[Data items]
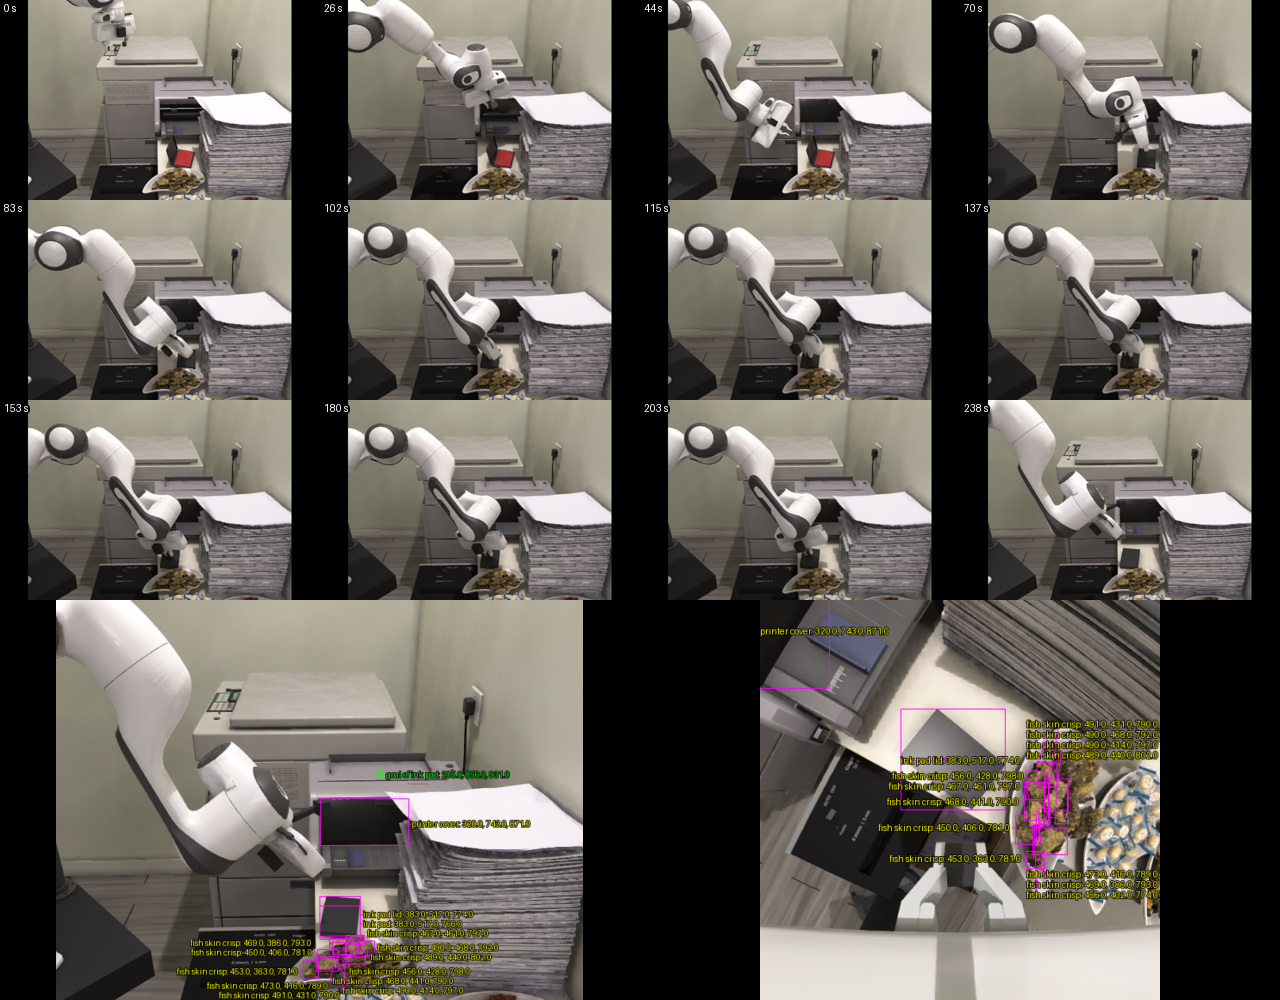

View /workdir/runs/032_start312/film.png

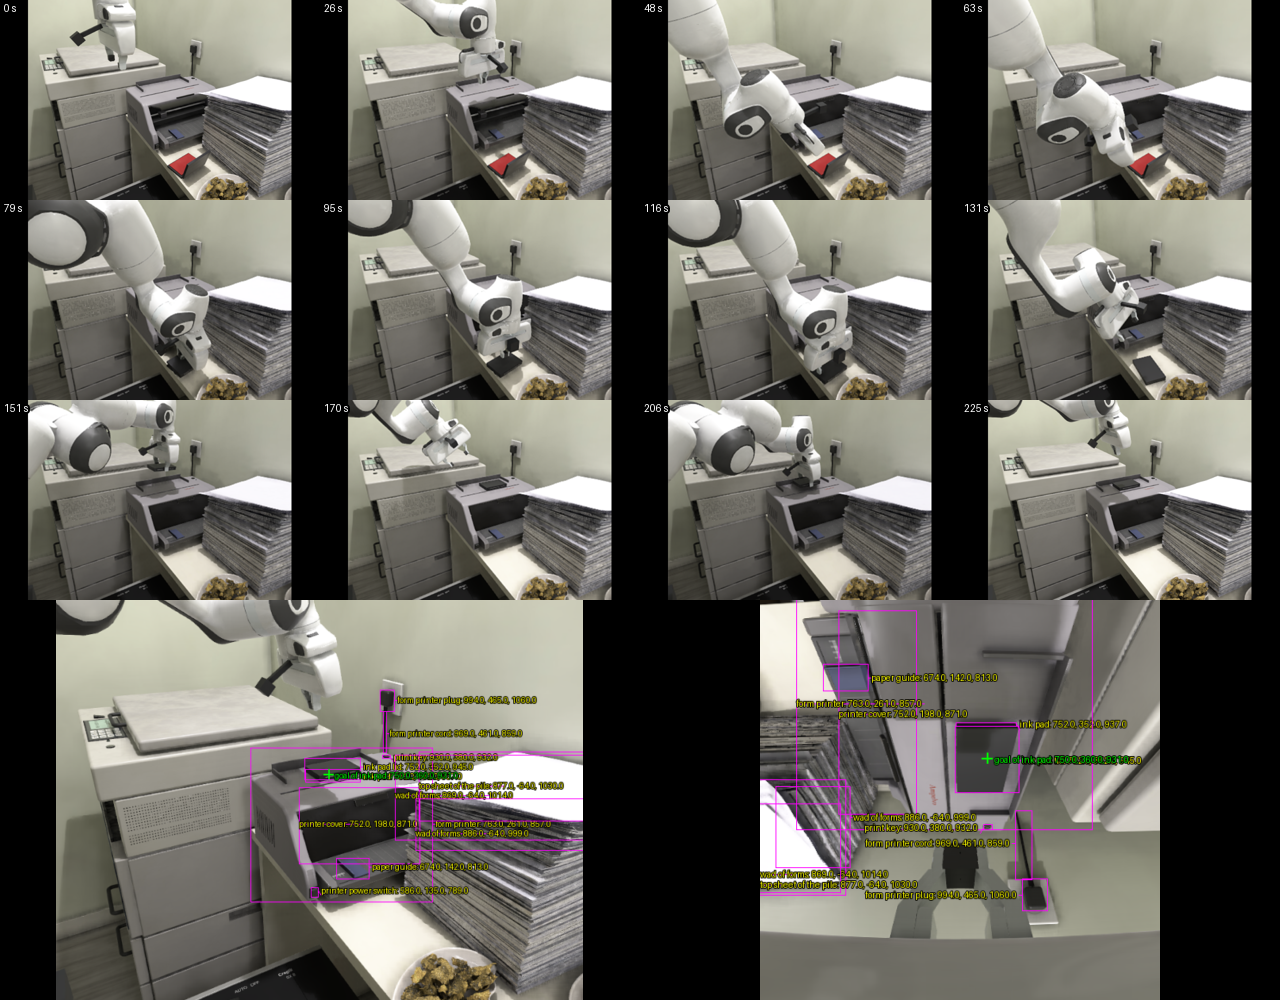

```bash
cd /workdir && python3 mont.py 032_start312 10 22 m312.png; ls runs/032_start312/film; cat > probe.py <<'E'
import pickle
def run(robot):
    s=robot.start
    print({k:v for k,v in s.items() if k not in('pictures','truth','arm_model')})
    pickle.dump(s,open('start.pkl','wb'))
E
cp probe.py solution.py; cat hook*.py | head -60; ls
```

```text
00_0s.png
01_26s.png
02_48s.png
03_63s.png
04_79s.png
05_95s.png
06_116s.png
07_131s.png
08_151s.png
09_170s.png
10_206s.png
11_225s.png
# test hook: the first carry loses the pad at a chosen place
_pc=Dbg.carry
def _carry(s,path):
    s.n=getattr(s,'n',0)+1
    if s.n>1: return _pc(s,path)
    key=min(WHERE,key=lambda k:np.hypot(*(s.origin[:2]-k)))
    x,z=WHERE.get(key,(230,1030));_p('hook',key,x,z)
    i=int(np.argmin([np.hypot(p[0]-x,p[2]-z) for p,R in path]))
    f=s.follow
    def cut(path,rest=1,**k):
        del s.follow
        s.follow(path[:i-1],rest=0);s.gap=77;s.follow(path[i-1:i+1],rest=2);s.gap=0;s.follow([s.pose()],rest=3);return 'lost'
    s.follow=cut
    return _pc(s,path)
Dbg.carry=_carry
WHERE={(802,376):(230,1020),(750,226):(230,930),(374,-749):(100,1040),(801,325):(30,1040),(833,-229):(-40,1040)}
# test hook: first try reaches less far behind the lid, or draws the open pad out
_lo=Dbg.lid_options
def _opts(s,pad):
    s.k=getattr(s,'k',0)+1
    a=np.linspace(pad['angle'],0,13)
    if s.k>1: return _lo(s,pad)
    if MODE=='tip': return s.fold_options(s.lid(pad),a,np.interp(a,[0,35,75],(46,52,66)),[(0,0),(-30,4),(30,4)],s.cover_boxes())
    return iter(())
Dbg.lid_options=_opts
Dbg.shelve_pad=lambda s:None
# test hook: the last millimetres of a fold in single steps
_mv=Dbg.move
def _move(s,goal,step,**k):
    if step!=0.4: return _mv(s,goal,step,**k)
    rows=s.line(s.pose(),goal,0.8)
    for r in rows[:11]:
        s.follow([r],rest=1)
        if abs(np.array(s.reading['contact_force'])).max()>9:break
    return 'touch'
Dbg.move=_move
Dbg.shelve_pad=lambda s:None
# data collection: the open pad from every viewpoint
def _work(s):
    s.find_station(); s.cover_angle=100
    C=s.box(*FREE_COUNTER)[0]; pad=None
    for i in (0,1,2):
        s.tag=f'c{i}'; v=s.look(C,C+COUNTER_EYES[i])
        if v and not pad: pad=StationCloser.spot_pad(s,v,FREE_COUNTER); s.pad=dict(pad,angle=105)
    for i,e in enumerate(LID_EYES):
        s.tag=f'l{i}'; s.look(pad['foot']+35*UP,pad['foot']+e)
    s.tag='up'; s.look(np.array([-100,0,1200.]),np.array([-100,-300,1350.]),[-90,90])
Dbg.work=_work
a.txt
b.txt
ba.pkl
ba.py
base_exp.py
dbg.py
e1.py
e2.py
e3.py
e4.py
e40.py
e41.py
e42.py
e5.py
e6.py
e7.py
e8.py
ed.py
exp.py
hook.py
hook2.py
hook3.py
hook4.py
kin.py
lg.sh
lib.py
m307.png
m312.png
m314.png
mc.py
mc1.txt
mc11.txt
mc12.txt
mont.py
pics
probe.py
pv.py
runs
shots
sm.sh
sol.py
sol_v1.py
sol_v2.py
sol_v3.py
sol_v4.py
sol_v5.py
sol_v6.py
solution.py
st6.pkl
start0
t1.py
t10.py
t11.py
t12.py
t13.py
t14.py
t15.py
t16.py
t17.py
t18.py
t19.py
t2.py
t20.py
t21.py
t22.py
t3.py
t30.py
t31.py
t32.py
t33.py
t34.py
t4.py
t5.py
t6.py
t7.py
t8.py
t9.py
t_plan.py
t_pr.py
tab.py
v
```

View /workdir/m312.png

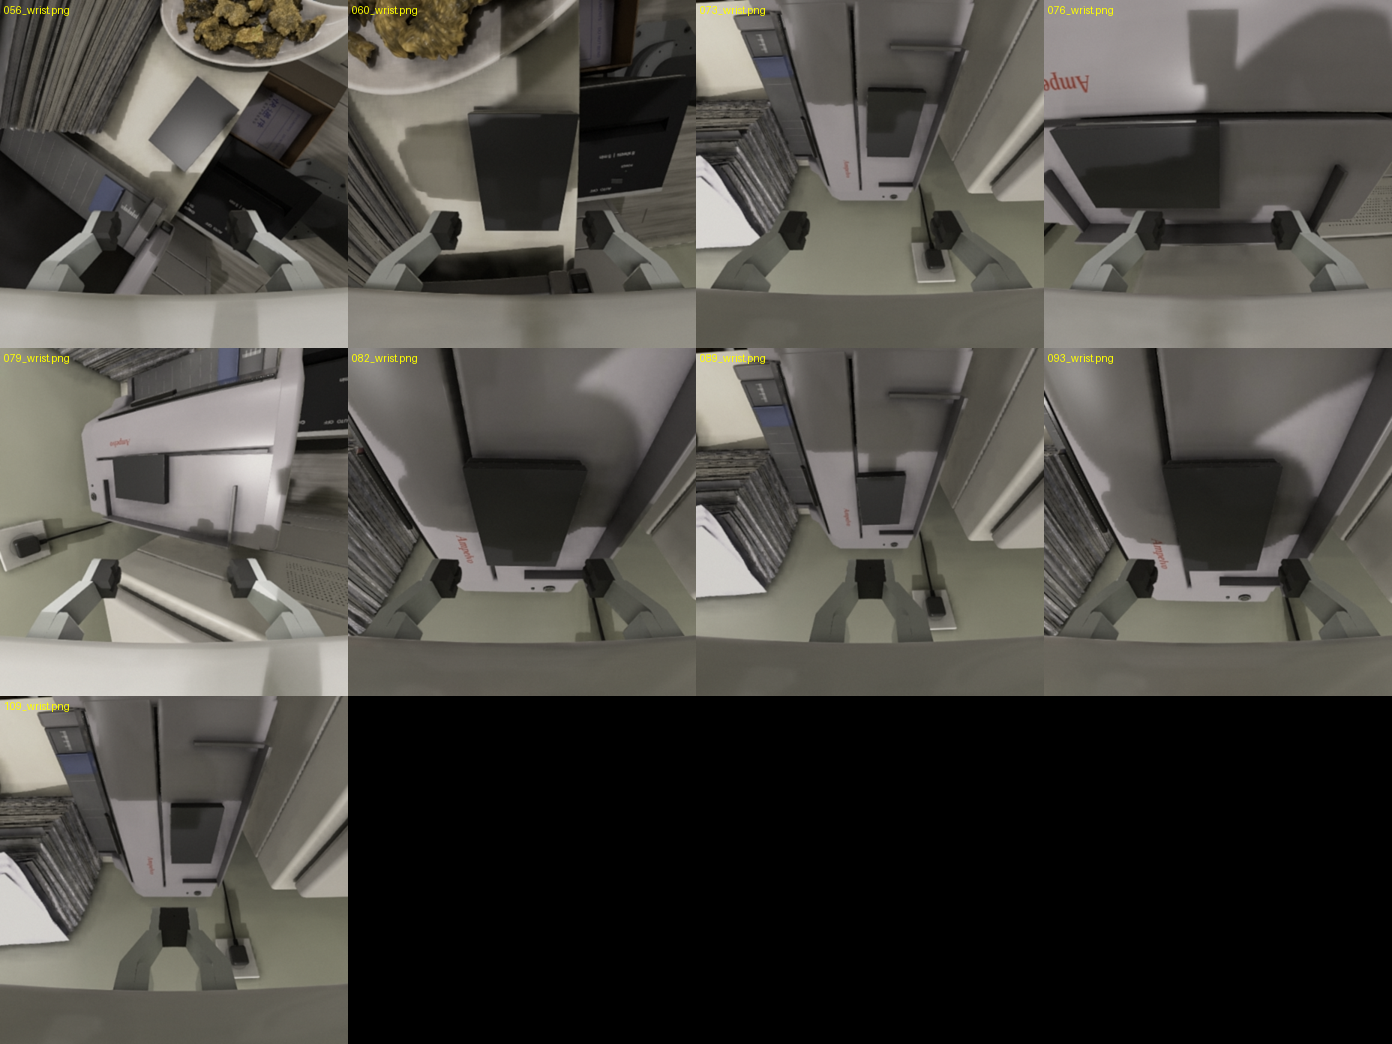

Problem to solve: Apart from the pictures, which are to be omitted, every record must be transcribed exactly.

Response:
View /workdir/runs/032_start312/film.png


```bash
cd /workdir && python3 mont.py 032_start312 10 22 m312.png; ls runs/032_start312/film; cat > probe.py <<'E'
import pickle
def run(robot):
    s=robot.start
    print({k:v for k,v in s.items() if k not in('pictures','truth','arm_model')})
    pickle.dump(s,open('start.pkl','wb'))
E
cp probe.py solution.py; cat hook*.py | head -60; ls
```

```text
00_0s.png
01_26s.png
02_48s.png
03_63s.png
04_79s.png
05_95s.png
06_116s.png
07_131s.png
08_151s.png
09_170s.png
10_206s.png
11_225s.png
# test hook: the first carry loses the pad at a chosen place
_pc=Dbg.carry
def _carry(s,path):
    s.n=getattr(s,'n',0)+1
    if s.n>1: return _pc(s,path)
    key=min(WHERE,key=lambda k:np.hypot(*(s.origin[:2]-k)))
    x,z=WHERE.get(key,(230,1030));_p('hook',key,x,z)
    i=int(np.argmin([np.hypot(p[0]-x,p[2]-z) for p,R in path]))
    f=s.follow
    def cut(path,rest=1,**k):
        del s.follow
        s.follow(path[:i-1],rest=0);s.gap=77;s.follow(path[i-1:i+1],rest=2);s.gap=0;s.follow([s.pose()],rest=3);return 'lost'
    s.follow=cut
    return _pc(s,path)
Dbg.carry=_carry
WHERE={(802,376):(230,1020),(750,226):(230,930),(374,-749):(100,1040),(801,325):(30,1040),(833,-229):(-40,1040)}
# test hook: first try reaches less far behind the lid, or draws the open pad out
_lo=Dbg.lid_options
def _opts(s,pad):
    s.k=getattr(s,'k',0)+1
    a=np.linspace(pad['angle'],0,13)
    if s.k>1: return _lo(s,pad)
    if MODE=='tip': return s.fold_options(s.lid(pad),a,np.interp(a,[0,35,75],(46,52,66)),[(0,0),(-30,4),(30,4)],s.cover_boxes())
    return iter(())
Dbg.lid_options=_opts
Dbg.shelve_pad=lambda s:None
# test hook: the last millimetres of a fold in single steps
_mv=Dbg.move
def _move(s,goal,step,**k):
    if step!=0.4: return _mv(s,goal,step,**k)
    rows=s.line(s.pose(),goal,0.8)
    for r in rows[:11]:
        s.follow([r],rest=1)
        if abs(np.array(s.reading['contact_force'])).max()>9:break
    return 'touch'
Dbg.move=_move
Dbg.shelve_pad=lambda s:None
# data collection: the open pad from every viewpoint
def _work(s):
    s.find_station(); s.cover_angle=100
    C=s.box(*FREE_COUNTER)[0]; pad=None
    for i in (0,1,2):
        s.tag=f'c{i}'; v=s.look(C,C+COUNTER_EYES[i])
        if v and not pad: pad=StationCloser.spot_pad(s,v,FREE_COUNTER); s.pad=dict(pad,angle=105)
    for i,e in enumerate(LID_EYES):
        s.tag=f'l{i}'; s.look(pad['foot']+35*UP,pad['foot']+e)
    s.tag='up'; s.look(np.array([-100,0,1200.]),np.array([-100,-300,1350.]),[-90,90])
Dbg.work=_work
a.txt
b.txt
ba.pkl
ba.py
base_exp.py
dbg.py
e1.py
e2.py
e3.py
e4.py
e40.py
e41.py
e42.py
e5.py
e6.py
e7.py
e8.py
ed.py
exp.py
hook.py
hook2.py
hook3.py
hook4.py
kin.py
lg.sh
lib.py
m307.png
m312.png
m314.png
mc.py
mc1.txt
mc11.txt
mc12.txt
mont.py
pics
probe.py
pv.py
runs
shots
sm.sh
sol.py
sol_v1.py
sol_v2.py
sol_v3.py
sol_v4.py
sol_v5.py
sol_v6.py
solution.py
st6.pkl
start0
t1.py
t10.py
t11.py
t12.py
t13.py
t14.py
t15.py
t16.py
t17.py
t18.py
t19.py
t2.py
t20.py
t21.py
t22.py
t3.py
t30.py
t31.py
t32.py
t33.py
t34.py
t4.py
t5.py
t6.py
t7.py
t8.py
t9.py
t_plan.py
t_pr.py
tab.py
v
```

View /workdir/m312.png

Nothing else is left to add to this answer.